There are two types of problems in this exercise:

1. Select the correct answer: This problem provides a situational problem and asks for information. The answer choice is provided in a multiple choice format on the right side of the screen.
2. Enter the correct answer: This problem gives a word problem and this time the student is asked to find the answer and type it in the space provided.

## Strategies

Thinking of absolute value as a distance (rather than "turning things positive") can make these problems easier, although it is not necessary.

1. The expression $|x-y|$ means the magnitude of the distance between x and y.
2. The answer to the multiple choice type problem is almost always the expression that has the absolute value of a difference.
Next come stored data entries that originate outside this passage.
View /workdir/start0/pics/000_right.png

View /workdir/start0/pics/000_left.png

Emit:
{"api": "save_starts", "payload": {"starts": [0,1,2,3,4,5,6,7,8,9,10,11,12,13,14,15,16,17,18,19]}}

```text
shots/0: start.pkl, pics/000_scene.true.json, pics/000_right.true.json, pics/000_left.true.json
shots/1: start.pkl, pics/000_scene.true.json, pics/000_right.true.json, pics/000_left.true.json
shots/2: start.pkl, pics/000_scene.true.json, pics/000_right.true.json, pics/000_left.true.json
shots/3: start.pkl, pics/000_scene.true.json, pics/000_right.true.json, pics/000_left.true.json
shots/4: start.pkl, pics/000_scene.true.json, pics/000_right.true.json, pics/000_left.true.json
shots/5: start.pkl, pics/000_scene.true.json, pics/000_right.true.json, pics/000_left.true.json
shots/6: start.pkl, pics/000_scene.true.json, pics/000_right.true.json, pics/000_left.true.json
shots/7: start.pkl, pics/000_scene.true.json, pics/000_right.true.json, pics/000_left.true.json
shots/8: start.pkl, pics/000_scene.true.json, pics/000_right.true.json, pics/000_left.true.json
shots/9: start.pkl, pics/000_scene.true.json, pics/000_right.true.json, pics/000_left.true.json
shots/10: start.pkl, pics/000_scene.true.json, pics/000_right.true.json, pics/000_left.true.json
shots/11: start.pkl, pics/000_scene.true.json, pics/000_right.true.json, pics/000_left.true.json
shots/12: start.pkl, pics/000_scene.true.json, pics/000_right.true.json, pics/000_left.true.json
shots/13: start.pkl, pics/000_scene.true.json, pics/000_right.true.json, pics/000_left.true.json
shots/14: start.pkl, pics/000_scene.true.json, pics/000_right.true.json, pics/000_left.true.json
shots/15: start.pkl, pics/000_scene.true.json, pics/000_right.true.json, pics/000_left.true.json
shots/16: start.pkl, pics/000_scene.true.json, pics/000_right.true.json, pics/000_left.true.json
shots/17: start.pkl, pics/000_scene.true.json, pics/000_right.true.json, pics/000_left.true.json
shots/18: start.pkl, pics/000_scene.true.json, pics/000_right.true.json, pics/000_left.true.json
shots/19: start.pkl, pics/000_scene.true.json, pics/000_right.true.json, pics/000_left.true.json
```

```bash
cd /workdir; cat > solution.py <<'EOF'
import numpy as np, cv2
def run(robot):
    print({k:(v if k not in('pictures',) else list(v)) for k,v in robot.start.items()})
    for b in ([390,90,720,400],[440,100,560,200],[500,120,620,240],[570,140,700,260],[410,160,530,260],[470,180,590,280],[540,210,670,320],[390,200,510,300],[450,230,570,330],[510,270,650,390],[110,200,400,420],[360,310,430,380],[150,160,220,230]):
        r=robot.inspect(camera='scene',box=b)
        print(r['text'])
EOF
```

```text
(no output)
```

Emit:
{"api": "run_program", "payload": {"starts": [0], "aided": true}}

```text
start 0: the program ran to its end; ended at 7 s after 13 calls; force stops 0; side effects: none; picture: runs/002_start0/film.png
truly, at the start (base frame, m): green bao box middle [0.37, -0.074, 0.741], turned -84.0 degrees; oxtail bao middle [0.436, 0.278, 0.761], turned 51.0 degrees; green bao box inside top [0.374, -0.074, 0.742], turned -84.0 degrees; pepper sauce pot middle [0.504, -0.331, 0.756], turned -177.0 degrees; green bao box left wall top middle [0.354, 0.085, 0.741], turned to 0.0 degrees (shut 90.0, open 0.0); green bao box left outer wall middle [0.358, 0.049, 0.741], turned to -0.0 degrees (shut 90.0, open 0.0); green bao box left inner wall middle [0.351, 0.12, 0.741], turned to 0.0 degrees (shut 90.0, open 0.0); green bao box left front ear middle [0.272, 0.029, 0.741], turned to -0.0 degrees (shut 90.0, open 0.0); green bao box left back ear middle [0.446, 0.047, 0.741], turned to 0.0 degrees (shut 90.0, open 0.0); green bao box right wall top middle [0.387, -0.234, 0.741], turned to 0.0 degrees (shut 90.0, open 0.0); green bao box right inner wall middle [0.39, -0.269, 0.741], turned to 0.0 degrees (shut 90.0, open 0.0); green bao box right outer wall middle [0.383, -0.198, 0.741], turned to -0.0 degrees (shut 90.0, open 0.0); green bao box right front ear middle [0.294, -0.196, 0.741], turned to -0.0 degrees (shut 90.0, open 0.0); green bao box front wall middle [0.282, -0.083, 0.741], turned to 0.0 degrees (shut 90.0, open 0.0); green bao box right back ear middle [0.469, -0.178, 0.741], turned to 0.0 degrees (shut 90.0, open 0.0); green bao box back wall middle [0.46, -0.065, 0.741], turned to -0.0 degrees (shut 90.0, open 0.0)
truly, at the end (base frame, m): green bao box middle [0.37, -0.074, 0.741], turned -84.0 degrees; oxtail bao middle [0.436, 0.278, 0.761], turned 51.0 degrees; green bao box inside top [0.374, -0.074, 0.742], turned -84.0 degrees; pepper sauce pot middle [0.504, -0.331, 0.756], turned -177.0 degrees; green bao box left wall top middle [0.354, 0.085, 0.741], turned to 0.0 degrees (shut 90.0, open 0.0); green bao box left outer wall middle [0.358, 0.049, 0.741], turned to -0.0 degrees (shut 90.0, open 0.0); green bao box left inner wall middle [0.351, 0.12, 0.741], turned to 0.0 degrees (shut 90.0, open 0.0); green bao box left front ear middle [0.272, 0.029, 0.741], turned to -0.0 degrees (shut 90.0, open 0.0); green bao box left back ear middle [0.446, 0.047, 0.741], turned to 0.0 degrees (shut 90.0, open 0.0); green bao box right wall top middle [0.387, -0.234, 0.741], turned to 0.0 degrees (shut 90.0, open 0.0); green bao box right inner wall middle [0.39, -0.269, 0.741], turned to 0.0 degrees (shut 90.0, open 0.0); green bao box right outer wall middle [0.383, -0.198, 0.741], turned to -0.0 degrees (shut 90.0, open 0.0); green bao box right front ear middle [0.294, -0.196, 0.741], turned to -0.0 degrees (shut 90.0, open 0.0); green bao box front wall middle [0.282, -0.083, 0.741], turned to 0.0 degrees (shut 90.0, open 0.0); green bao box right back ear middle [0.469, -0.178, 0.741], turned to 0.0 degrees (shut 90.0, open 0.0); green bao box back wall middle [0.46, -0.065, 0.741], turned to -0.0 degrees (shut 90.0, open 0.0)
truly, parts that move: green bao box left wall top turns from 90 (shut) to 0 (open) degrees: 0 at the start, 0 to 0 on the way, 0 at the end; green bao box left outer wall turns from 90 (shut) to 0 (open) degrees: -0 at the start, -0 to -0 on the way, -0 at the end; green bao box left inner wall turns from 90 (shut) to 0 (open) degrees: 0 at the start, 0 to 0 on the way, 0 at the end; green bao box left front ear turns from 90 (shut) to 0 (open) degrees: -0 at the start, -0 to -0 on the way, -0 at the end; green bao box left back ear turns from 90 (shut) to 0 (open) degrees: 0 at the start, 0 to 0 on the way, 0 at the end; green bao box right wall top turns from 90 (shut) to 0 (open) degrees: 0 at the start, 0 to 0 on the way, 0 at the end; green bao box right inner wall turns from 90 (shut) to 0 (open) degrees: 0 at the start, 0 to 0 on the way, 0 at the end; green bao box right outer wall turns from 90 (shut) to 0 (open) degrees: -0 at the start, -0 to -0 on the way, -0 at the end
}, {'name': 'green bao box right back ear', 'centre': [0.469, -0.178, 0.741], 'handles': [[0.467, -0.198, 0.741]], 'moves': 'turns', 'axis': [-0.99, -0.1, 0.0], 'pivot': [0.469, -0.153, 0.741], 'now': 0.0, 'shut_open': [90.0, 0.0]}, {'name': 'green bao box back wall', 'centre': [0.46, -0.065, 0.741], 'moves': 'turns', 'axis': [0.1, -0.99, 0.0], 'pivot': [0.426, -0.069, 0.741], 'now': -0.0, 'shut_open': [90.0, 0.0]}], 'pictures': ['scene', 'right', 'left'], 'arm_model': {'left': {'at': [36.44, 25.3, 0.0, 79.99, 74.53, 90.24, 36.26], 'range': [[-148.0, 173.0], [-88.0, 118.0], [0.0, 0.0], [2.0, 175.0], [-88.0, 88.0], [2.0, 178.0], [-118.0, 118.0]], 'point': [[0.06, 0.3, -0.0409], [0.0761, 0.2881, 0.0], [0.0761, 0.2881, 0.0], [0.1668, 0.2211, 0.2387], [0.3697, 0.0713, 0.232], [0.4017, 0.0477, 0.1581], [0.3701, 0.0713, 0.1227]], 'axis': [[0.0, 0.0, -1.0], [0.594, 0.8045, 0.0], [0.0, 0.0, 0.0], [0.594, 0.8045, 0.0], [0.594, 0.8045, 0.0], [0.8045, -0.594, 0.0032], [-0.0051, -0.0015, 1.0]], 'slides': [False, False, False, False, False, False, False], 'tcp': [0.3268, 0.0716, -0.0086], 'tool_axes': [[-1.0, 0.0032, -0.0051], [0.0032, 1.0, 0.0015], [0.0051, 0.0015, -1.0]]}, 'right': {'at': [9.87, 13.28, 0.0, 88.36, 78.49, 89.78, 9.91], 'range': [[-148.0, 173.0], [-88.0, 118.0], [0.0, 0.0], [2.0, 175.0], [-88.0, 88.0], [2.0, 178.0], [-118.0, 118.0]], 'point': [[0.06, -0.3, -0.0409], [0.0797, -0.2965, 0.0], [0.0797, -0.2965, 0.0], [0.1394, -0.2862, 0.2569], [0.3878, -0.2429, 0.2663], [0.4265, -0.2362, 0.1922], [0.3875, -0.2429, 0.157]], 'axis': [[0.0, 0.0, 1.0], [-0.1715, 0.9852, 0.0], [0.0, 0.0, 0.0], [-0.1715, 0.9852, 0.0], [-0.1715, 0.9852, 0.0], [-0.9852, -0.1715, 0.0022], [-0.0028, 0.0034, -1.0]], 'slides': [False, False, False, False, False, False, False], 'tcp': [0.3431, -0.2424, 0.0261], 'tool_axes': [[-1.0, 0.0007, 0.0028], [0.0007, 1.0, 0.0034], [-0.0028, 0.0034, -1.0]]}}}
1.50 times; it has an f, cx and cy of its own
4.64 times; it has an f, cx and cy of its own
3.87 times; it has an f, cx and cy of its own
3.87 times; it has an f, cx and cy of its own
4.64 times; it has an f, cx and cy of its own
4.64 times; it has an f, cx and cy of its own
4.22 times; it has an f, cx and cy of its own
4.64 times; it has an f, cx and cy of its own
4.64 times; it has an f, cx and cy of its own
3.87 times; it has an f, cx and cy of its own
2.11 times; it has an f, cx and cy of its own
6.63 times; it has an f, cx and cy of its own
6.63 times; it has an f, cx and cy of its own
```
The only exception research has found is where the answer was "is equal to $|x-y|$" as opposed to being smaller or greater than this amount.
3. If one object is above zero and the other is below zero, the distance between them can be found by adding their magnitudes.
4. Decimals and fractions are permitted interchangeably.
5. Remember that moving in a negative direction can be represented by a negative number. This is necessary on some of the Enter the correct answer problems.

## Real-life Applications

1. Absolute value can be used in applications connecting algebra to geometry.
2. The absolute value function is an example of a continuous but non-differentiable function (specifically at zero).
3. Absolute value extends into the concept of modulus for complex numbers.